Крик Чайкина, заглушенный воем ветра, прозвучал слабо, беспомощно. Люди в шлюпке не слышат его, шлюпка вот-вот пройдет мимо.

Чайкин закричал из последних сил.

На шлюпке кто-то привстал. Послышались голоса:

– Братцы! Человек плывет!

– Где он? Где?

Шлюпка завернула, подошла к пловцу. Ему протянули весло.

– Да это же свой! Чайкин! – обрадованно закричал кто-то, когда матроса втащили в шлюпку. – Откуда ты, пропащая душа?

Чайкин поднял голову, узнал матросов с “Авроры” и среди них своего дружка Травникова.

– Как же вы кстати, братцы! Сами-то откуда?

– Капитан приказал лейтенанта Оболенского на берегу встречать. Да и вас с Сунцовым, непутевых, – пояснил Травников. – Куда вы лейтенанта подевали? Или беда какая?

– Беда немалая, братцы! – махнул рукой Чайкин. – Нажми-ка на весла, срочно мне до капитана нужно.

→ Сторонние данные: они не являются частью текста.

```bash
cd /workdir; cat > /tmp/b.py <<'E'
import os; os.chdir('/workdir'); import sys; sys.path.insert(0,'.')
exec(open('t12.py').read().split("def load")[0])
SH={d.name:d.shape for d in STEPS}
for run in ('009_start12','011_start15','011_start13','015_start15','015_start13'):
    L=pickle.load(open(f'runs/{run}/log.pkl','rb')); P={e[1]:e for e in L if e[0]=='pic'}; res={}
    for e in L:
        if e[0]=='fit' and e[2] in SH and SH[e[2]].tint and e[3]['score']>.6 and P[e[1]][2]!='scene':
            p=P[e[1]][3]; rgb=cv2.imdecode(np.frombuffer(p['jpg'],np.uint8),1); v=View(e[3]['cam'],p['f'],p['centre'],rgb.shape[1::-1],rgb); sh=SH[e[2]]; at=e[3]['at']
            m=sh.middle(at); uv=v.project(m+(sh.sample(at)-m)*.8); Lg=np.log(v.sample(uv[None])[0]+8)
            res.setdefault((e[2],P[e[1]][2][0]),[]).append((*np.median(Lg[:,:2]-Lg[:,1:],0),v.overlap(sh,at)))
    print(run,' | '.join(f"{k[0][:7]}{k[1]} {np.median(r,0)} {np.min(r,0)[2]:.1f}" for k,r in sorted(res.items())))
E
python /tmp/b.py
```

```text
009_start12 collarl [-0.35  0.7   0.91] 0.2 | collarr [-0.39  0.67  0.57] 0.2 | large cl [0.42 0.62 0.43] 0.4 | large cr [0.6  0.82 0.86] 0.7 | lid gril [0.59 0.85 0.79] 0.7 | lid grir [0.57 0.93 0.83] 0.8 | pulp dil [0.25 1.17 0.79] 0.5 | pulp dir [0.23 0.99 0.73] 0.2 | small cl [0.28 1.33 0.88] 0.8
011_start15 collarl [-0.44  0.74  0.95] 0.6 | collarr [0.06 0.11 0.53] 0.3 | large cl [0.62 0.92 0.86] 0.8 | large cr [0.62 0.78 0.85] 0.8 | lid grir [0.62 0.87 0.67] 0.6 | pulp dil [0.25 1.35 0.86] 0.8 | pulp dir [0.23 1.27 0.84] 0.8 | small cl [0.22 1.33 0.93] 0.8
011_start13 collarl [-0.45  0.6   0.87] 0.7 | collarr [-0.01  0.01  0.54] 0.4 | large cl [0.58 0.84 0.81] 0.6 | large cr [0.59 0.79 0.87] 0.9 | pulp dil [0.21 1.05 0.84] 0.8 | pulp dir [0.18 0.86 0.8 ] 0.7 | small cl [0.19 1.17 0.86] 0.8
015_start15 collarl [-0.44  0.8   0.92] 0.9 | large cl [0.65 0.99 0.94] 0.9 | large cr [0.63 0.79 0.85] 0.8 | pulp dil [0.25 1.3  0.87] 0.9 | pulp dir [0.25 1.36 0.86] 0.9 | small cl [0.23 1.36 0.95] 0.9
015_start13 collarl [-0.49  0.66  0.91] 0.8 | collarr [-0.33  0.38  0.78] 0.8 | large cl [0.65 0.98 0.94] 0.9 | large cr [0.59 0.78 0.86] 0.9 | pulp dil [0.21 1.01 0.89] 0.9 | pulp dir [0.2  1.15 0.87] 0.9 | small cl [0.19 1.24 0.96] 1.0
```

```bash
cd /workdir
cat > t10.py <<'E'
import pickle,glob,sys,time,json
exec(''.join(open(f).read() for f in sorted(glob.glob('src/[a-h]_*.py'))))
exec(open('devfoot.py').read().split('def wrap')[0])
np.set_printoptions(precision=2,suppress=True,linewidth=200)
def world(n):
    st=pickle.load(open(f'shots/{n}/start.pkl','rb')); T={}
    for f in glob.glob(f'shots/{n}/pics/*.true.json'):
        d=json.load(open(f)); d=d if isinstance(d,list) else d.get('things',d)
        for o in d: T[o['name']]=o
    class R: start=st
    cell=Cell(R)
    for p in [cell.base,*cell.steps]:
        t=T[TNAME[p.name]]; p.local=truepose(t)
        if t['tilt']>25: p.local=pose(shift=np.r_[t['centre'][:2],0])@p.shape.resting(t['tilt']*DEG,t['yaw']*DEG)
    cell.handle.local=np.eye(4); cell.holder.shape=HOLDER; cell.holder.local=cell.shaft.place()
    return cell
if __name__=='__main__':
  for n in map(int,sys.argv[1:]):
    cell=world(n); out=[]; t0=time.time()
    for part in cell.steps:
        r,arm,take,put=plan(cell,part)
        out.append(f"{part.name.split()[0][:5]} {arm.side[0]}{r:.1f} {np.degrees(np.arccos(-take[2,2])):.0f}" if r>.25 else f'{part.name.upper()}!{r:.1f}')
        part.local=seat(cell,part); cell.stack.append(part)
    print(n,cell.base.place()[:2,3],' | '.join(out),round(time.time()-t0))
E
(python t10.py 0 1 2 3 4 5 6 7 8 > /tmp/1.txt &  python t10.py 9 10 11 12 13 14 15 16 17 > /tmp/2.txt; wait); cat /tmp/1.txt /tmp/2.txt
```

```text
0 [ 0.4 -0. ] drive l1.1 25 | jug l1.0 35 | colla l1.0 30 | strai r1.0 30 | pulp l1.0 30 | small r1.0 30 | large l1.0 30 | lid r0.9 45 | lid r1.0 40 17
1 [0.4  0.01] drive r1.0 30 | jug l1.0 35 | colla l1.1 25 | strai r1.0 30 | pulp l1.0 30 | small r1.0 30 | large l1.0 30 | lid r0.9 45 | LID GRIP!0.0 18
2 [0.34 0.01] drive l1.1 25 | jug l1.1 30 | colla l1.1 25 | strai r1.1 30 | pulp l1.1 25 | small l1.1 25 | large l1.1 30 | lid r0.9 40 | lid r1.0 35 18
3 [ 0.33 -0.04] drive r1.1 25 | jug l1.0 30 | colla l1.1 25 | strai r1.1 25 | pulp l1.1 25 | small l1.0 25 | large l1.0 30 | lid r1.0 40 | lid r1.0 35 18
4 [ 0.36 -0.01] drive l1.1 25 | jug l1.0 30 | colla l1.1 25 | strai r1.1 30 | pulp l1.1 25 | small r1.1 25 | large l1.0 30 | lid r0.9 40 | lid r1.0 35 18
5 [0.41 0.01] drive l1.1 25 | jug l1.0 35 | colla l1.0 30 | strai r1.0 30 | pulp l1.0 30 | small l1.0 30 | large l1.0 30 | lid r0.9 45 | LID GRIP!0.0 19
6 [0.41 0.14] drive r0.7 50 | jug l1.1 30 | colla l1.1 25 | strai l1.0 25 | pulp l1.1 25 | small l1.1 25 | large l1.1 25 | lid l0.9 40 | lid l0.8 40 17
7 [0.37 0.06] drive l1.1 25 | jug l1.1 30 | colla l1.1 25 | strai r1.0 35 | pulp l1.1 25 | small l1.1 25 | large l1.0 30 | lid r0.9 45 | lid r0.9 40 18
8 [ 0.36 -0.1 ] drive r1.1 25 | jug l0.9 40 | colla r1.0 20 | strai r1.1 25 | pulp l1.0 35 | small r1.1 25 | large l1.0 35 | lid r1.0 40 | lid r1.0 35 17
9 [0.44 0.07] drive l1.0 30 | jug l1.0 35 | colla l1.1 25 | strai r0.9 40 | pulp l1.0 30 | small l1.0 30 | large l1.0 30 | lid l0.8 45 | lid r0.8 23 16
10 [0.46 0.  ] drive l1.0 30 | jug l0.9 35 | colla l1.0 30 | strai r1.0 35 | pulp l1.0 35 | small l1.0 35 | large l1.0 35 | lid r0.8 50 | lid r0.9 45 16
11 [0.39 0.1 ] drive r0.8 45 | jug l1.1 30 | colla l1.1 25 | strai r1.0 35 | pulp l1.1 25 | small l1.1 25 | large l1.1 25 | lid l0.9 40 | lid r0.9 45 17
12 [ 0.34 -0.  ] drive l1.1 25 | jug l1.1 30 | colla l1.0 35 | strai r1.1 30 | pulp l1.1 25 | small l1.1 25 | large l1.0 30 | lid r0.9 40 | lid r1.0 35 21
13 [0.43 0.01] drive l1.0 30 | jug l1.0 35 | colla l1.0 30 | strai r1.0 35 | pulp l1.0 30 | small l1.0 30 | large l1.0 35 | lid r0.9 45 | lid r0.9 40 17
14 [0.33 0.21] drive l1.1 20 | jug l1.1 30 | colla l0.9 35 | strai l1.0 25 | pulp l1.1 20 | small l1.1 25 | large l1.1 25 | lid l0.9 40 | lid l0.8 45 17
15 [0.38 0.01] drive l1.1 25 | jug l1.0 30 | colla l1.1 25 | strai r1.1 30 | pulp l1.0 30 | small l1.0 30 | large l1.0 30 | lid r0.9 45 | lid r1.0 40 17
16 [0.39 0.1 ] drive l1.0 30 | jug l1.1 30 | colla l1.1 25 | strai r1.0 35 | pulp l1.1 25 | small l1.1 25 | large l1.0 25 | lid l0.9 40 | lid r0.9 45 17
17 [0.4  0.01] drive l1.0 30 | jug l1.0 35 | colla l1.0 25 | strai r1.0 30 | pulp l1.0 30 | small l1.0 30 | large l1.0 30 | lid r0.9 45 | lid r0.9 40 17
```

Матросы не заставили себя просить. Вскоре шлюпка подошла к фрегату.

Чайкин первым поднялся на палубу и столкнулся с капитаном Изыльметьевым.

– Разрешите доложить, ваше благородие! Прибыл от лейтенанта Оболенского… вплавь.

Тяжело дыша, Чайкин торопливо рассказал, что случилось с лейтенантом.

– Безвинно захватили, подлостью. Хотели сведения шпионские получить. Допрос лейтенанту учинили…

– Ну и как?

– Пустое дело!.. Может, наш лейтенант с жизнью теперь прощается, а родному кораблю пособил. Завтра поутру англичане с французами нападение на “Аврору” замыслили сделать. Уходить нам надо! Вот что лейтенант передать наказал.

– Спасибо тебе, братец, за службу, – проговорил Изыльметьев и, отпустив Чайкина, приказал вызвать к себе офицеров “Авроры”.

Когда все разместились в каюте, капитан сказал:

– Господа, мы должны немедля уходить в плавание.

– Штормовая погода, – осторожно заметил Якушев. – Барометр падает.

– Я знаю, – ответил Изыльметьев. – Но у нас нет иного выхода. Командующий английской эскадрой адмирал Прайс намерен захватить. “Аврору” завтра утром. Бой принять мы не можем – силы наши неравные. Наш фрегат для них будет, как мишень на морских стрельбищах… Если понадобится, русские моряки примут бой и с вдесятеро сильнейшим противником, но благоразумно ли будет сейчас геройски погибнуть вдали от родины, не принеся этим пользы отечеству? Думаю, что нет. Разум подсказывает, что надо немедля уйти к родным берегам, а там уже вместе со своими соотечественниками встретим врага достойно… Во вражеских руках мы оставляем двух наших людей – лейтенанта Оболенского и матроса Сунцова. Оба они вели себя достойно и мужественно, как и подобает русским морякам. Но мы ждать более не можем, коли не хотим все стать пленниками англичан.

Капитан Изыльметьев поднялся и твердым голосом приказал всем приготовиться к отплытию. Офицеры направились, к своим местам”.

Изыльметьев поднялся на капитанский мостик. Фрегат сильно качало. Матросы безмолвно и быстро крепили пауса.

Раздалась команда:

– Выбрать якорный канат!

Подгоняемый штормовым, ветром, зарываясь в высокие волны, фрегат “Аврора” отошел от берегов Южной Америки в бескрайные просторы Тихого океана.